We are standing at the threshold of a new era—one that challenges not just the foundations of economics but also the role of time, creativity, and humanity itself. If everything can be answered instantly, what happens to the questions that require time, depth, and reflection?

AI is often celebrated as a catalyst for creativity and innovation. But in psyhotherapy, I frequently witness the opposite: clients losing touch with the patience and vulnerability required to think clearly, to heal, and to change. Even though AI may make us more knowledgeable, it does not make us wiser.

Instead, it amplifies the illusion of control and distances us from our very humanness, our vulnerability—that same vulnerability that reminds us of our mortality and opens the door to wisdom. Wisdom is born of experience, missteps, and the time it takes for insight to mature. It cannot be rushed—only lived and felt.

Ironically, artificial intelligence reveals an ancient truth: All intelligence is, in some sense, artificially crafted, shaped, and directed. Intelligence is not something we possess, but something we participate in. It’s not a static ability, but a dynamic process that unfolds through time, attention, and experience.

So, what can AI do, and what does it do to us?

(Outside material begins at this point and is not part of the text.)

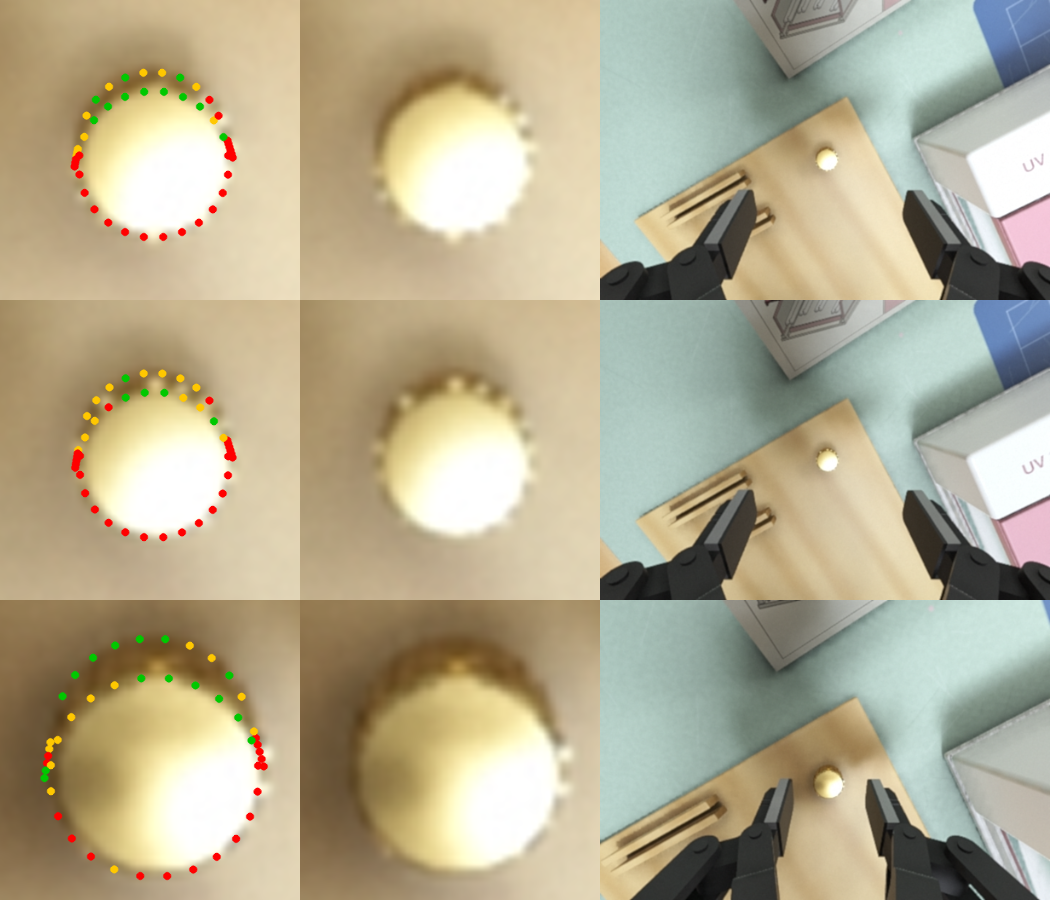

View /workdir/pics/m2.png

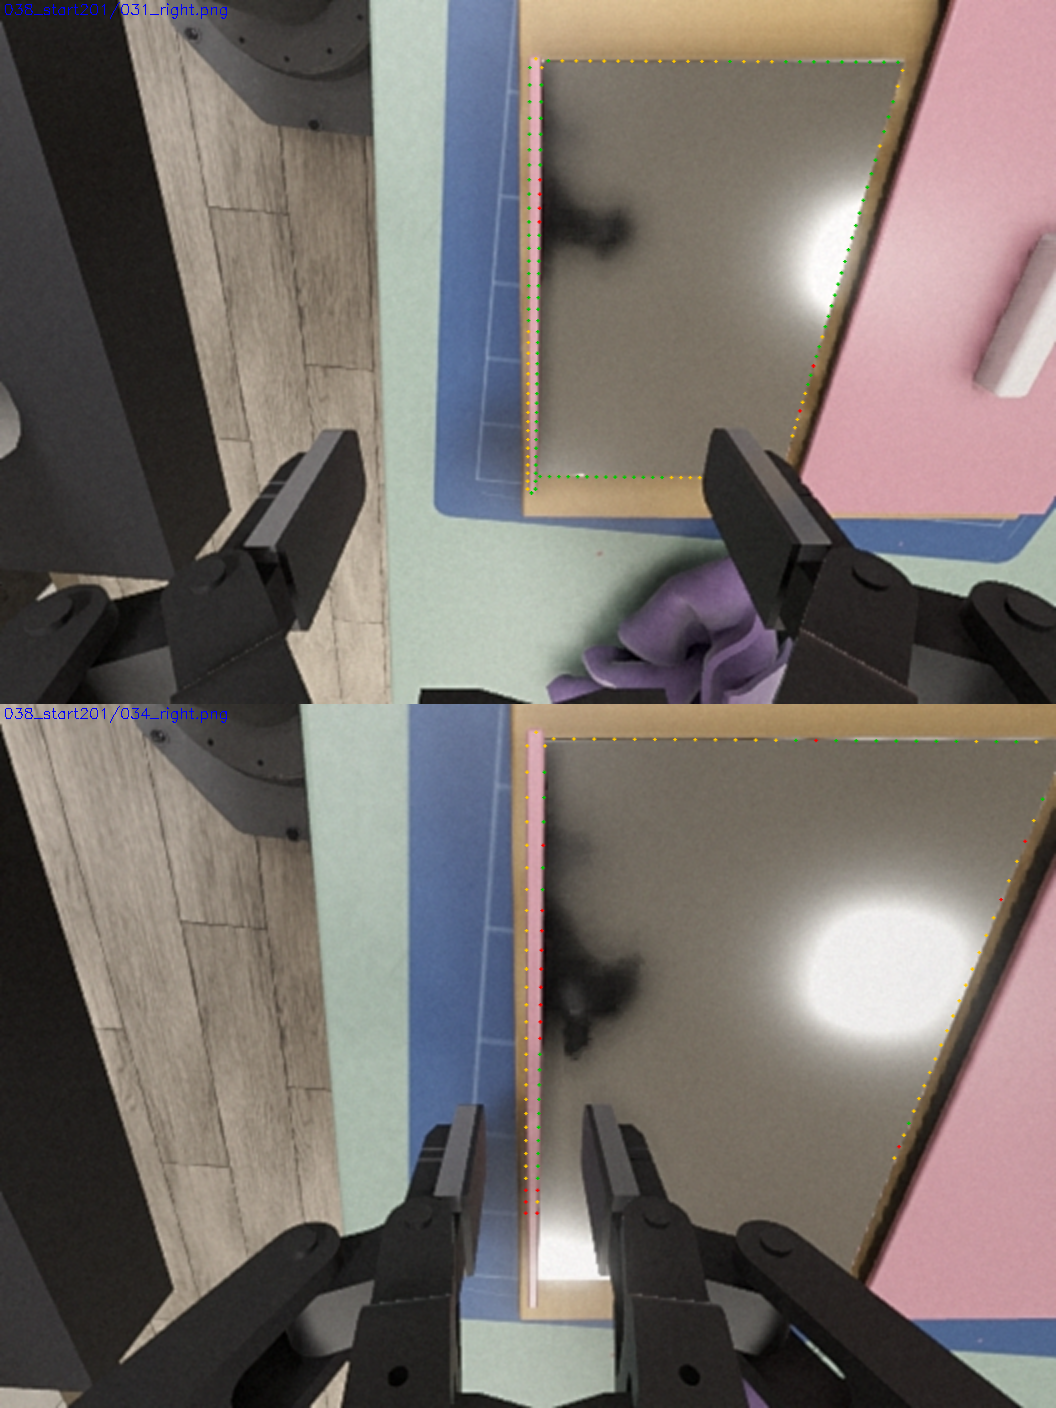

AI can expand our horizons, but also reduce us to what the algorithm permits. Social media promises connection but often breeds division. It promises community, yet isolates us in echo chambers. Algorithms reflect our habits and emotions, reinforcing what we already know and closing us off to the unknown, the foreign, and the different.

The French sociologist Pierre Bourdieu called this habitus—the invisible structures that govern our dispositions and everyday choices. Algorithms intensify this mechanism, locking us deeper into our own patterns. When data takes over our emotions, we risk losing the freedom to think anew, feel differently, and act otherwise.

Here, philosophy offers an alternative: a poetic form of thinking that disrupts the obvious. Originally bound to poetry, philosophy generates the new. As Friedrich Nietzsche reminds us, the self is not a fixed core but an interpretation in constant motion. The poetic lies in the courage to challenge, in doubt, in the unexpected.

In fact, I would go so far as to say that therapy is a poetic practice—a sharing of what is not shared. Therapy, much like democracy, lives through difference, conflict, and creativity. But algorithms often reduce this beautiful complexity to predictability and profit. They undermine democracy (and mental health) not just by stripping us of the ability to reflect and choose but also by eroding the habits that once nurtured our freedom to doubt.

One of the greatest threats AI poses is not just its speed but also the loss of time that questions need to ripen.

British social psychologist Graham Wallas once described the stages of creativity: preparation, incubation, illumination, and verification. The second stage—incubation—is when a question or problem rests quietly in the dark. It grows beneath the surface unconsciously. But we live in a culture where everything must happen now, and patience has vanished.

AI gives us answers but doesn’t teach us to ask better questions, to live with uncertainty, or to trust the unknown. As a teacher, I see how students grow accustomed to every problem being solvable with a click. They’ve forgotten how to let a question simmer, to sit with doubt. More than once, I’ve seen students become paralyzed by uncertainty. For them, frustration is no longer a creative force but an unbearable discomfort.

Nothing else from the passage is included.